EFCC Arraigns Ibru, Ebong, Nwosu in Court Tomorrow

Lagos: The Economic and Financial Crimes Commission (EFCC) will tomorrow arraign more than a dozen bank executives and some debtors to the banks in its custody before the Federal High Court in Lagos.

A source close to the commission disclosed to Sunday Trust last night that  the agency had finalise all the necessary arraignment to facilitate the trial of the bank executives who have been in the EFCC custody since their arrest a fortnight ago.

Some of the charges against them include the following: arbitrary granting of loans; securing foreign loan facilities without consulting the CBN; indirect granting of loans to themselves through fronts; insider trading; capital market manipulation; money laundering and the reckless spending of banks’ funds.

Some of the top bank executives in the EFCC’s custody include Mrs Cecilia Ibru, former Managing Director of Oceanic Bank Plc; Mr Barthelomew Ebong, former Managing Director of Union Bank Plc; Mr Okey Nwosu, former MD of Finbank; and Mr Sabestian Adigwe, former MD of Afribank Plc. Mr Erastus Akingbola of Intercontinental Bank Plc, the fifth MD dropped in the cleansing of the banking sector is still on the run, and has been declared wanted by the EFCC.

Since the CBN handed the list of debtors of non-performing loans to the tune of N747 billion to the anti-corruption agency, the EFCC has made many arrested, including 16 bank executives and about 60 debtors, and has recovered about N45 billion of the total debt in one week.

The EFCC Head of Media and Publicity, Femi Babafemi, told Sunday Trust that “more debtors are coming to make payments. But some of the debtors will be taken to court along with the bank executives on Monday.”

At least, two of the bank executives in the CBN custody had gone to court to question their detention by the EFCC for more than 48 hours as allowed by law. A Lagos court granted their prayer, but they have not been able to meet the EFCC’s conditions for bail.

The conditions include the sum of N1 billion, sureties, who must be a serving ministers in the government of President Umaru Musa Yar’adua, who must have property at choice locations of Ikoyi or Victoria Island in Lagos, and Maitama and Asokoro, in the Federal Capital Territory (FCT) Abuja.

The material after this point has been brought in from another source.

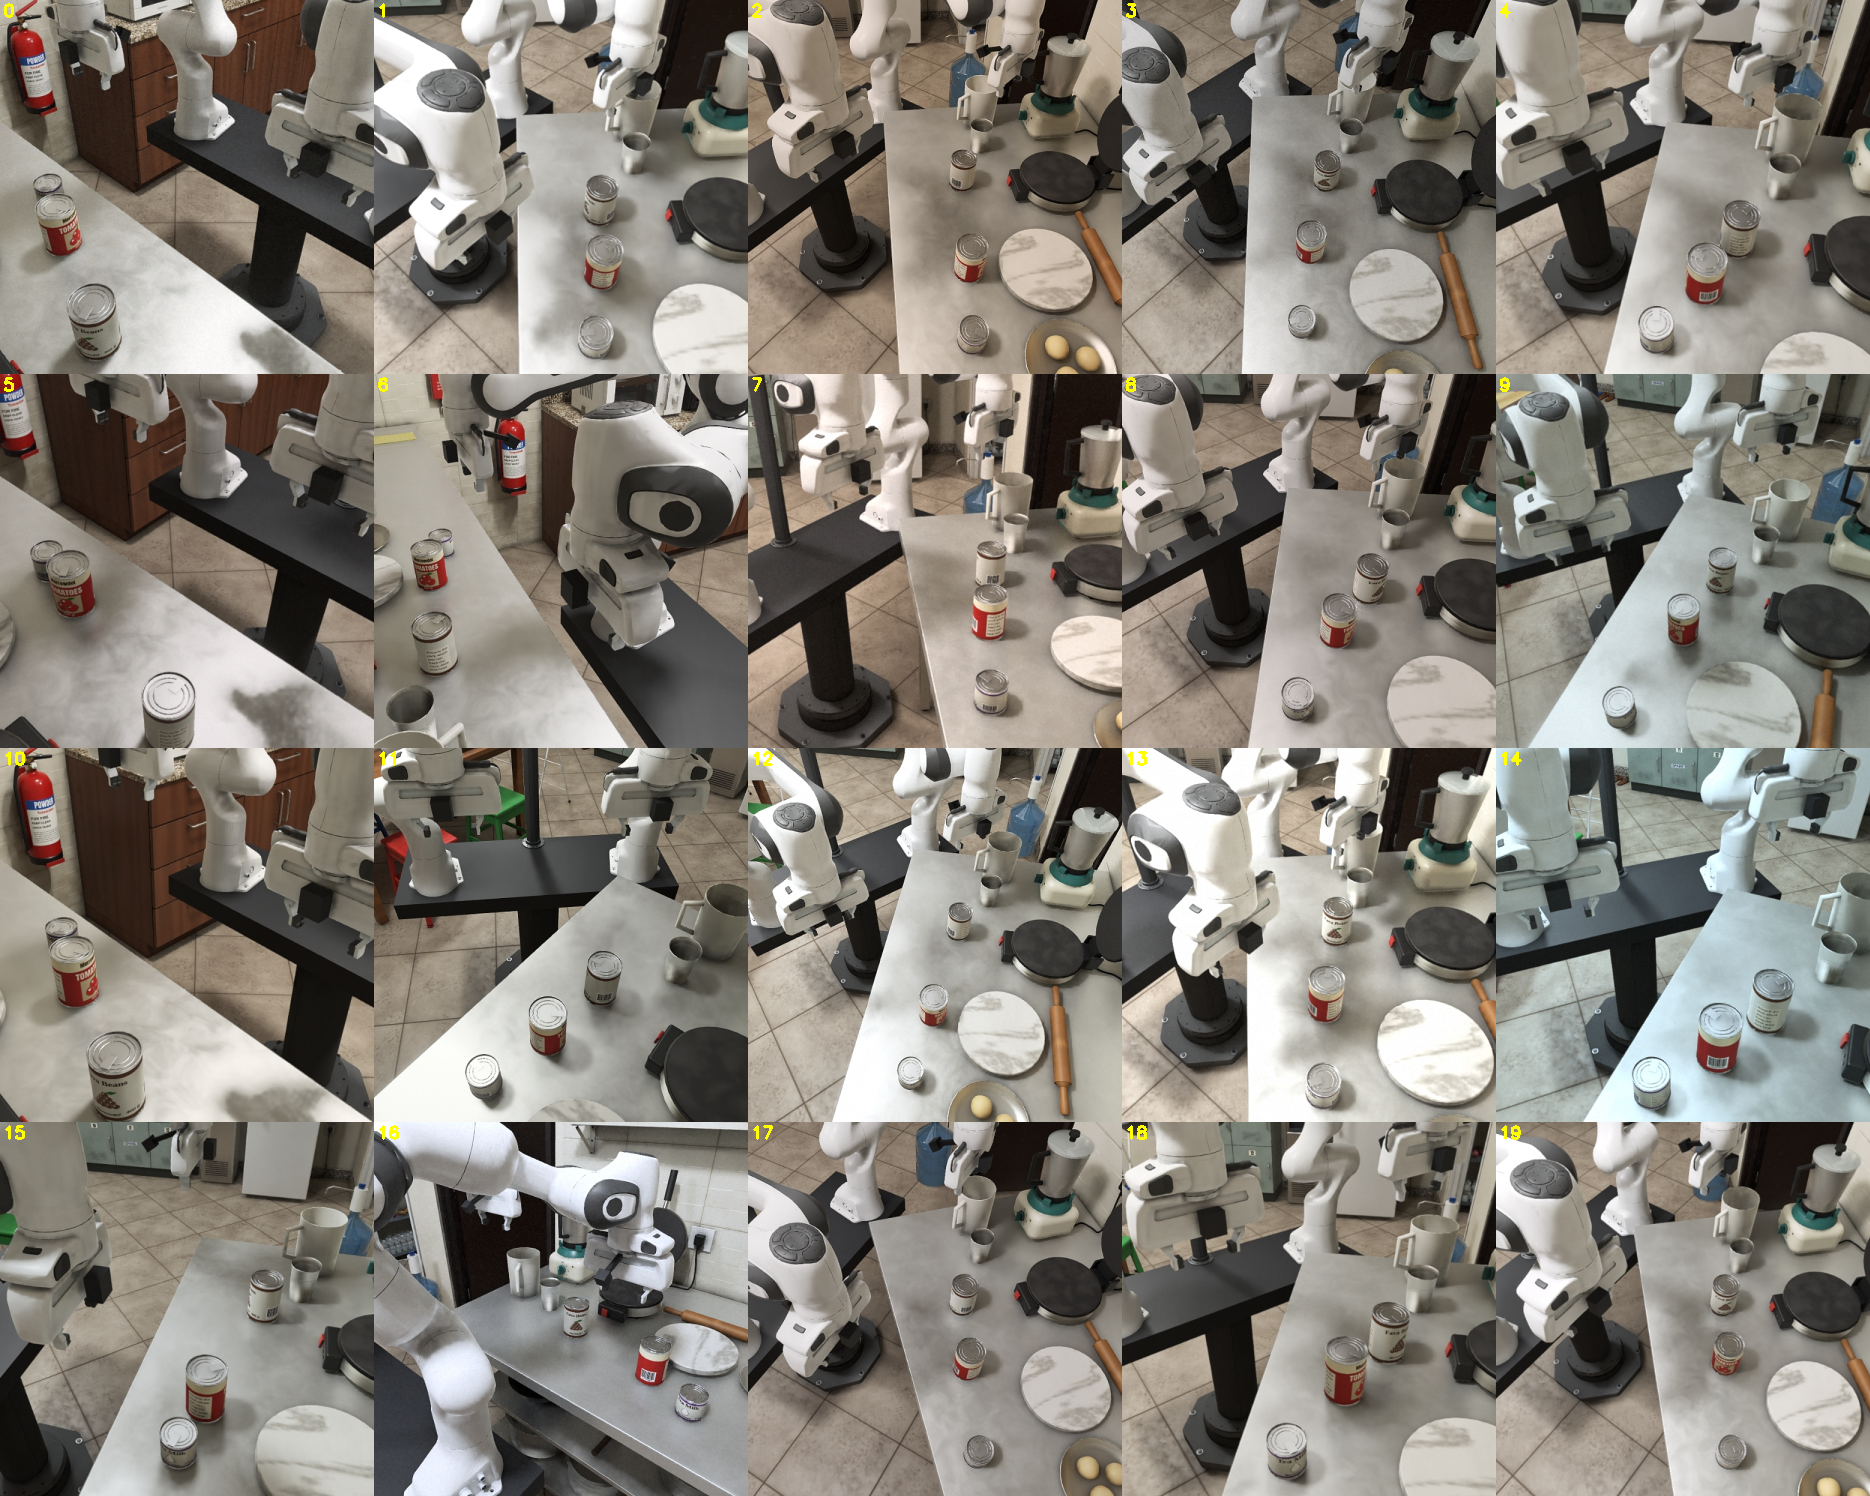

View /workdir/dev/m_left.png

Meanwhile, the Central Bank of Nigeria (CBN) governor, Malam Sanusi Lamido Sanusi, at the weekend reiterated his resolve to sanitise the banking sector, saying that he is not afraid if powerful people in the country consider him as their enemy as a result of his action.

Sanusi made this declaration in London in an interview with the British Broadcasting Corporation (BBC), even as Sunday Trust can reveal that the Kano-born prince is under serious pressure to soft-pedal in his drive to ensure the prosecution of top bank officials and those who fail to repay the loans they took from banks.

A source close to the CBN governor told Sunday Trust in confidence that “Sanusi is under tremendous pressure. Those in trouble are not stopping at anything to ensure he does not bring them to book. They have gone to the extent of soliciting the intervention of traditional rulers. We fear that if this pressure continues, he might quit. But we know he will overcome.”

Speaking to the BBC on the reaction of the powerful individuals in the Nigerian society to his actions, the CBN governor declared: “It creates a climate of fear in the minds of those who for a long time have broken the rules. And it is important that they understand that there are consequences for their actions.”

He underscored this position by saying he was not concerned about making powerful enemies: “It doesn’t concern me at all.  In fact, I would like them to know I am their enemy.  I would like to see anybody who committed an offence that is punishable by imprisonment go to jail.”

Sanusi, who is on a world tour to reassure foreign investors that Nigerian banks are safe and sound, added that most of the bad loans had come from the five banks already targeted by the Central Bank.

Lamido Sanusi told a meeting of financiers in London that decisive measures had stabilised the system.